Fahmi pun segera pergi dari hadapan mereka, ketika si dokter tampan itu telah pergi, Kelima gadis tersebut kembali ngerumpi.

"Ya Ampuuun speechless deh, bener- bener gak bisa ngomong cakep buangeeeet." komentar Lia.

"Iya tebakan aku salah ya?" ujar Evi.

"Tapi sayang Sombong, bikin gue tengsin." keluh Sandra.

"Lagian salah loe sendiri, ngapain coba pakek acara nglurin tangan segala sok-sokan mau jabat tangan." sahut Evi.

"Ya mana gue tau kalau endingnya bakal kayak tadi?" jawab Sandra tak mau kalah.

"Jangan lupa Non, ini rumah sakit islami, yang benar-benar nerapin syari'at islam dirumah sakit ini " jawab Rahmah.

Rumah Sakit Islam Asy-Syifa terkenal dengan pelayanannya yang bagus, serta menerapkan konsep sesuai syari'at islam, kepala rumah sakit tersebut membuat aturan kepada seluruh staffnya , diantaranya untuk semua tenaga medis putri diharuskan untuk berhijab, pasien laki-laki akan dirawat oleh Ners laki-laki, begitupun sebaliknya pasien wanita akan dilayani dan dirawat oleh Ners wanita juga, kecuali dalam kondisi darurat.

🩺🩺🩺🩺

Afkarina Daniya Fakhiroh, adalah putri kedua dari pasangan bapak H.M. Rusydi Assegaf dengan Bu Hj. Hanifah, gadis 21 tahun itu mengikuti cita-cita sang ayah yang ingin salah satu dari ke tiga putrinya bekerja di bidang kesehatan, Dina gadis yang sangat cantik, nan anggun, ia juga sangat patuh kepada kedua orang tuanya, banyak laki-laki yang mencoba mendekatinya, menyatakan cinta padanya, namun Dina tak menggubris mereka, Dina telah memasrahkan penuh perihal siapa laki-laki yang patut menjadi pendamping hidupnya kepada kedua orang tuanya, tak ada kamus kata Pacaran dalam hidupnya. 

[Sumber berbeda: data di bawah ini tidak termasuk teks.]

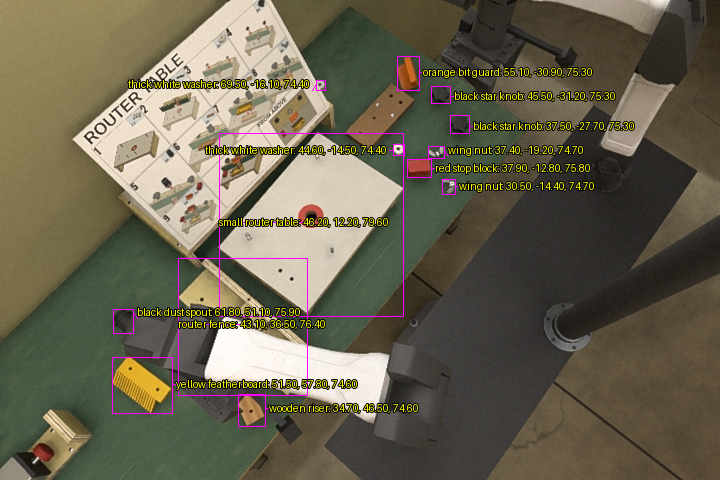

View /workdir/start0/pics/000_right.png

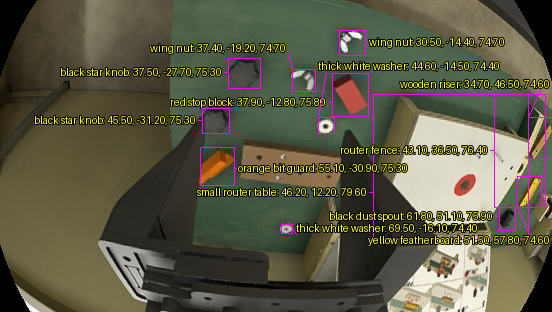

Muhammad Fahmi Azmi Ar Royan, Pria 27 tahun, putra ke empat dari tiga bersaudara, yang semuanya perempuan, ia adalah putra kebanggan dari bapak KH. M. Fadli dan Bu Nyai Hj. Nurul Chusnah, Fahmi adalah cucu dari KH. Achmad Zamzami pengasuh PP.Nurul 'Ilmi di Batu Malang, ia lahir dan tumbuh besar di lingkungan pesantren, namun kedua orang tuanya memberikan kebebasan kepada putra putrinya untuk meraih apapun cita-cita mereka dengan catatan mereka harus memberikan manfa'at kepada orang banyak sebagai salah satu jalan dakwah dan mengabdi dijalan Allah SWT, meski ia putra satu-satunya dan dimanjakan oleh ibunya, namun Fahmi tetap tumbuh sebagai pria yang dewasa dan mandiri.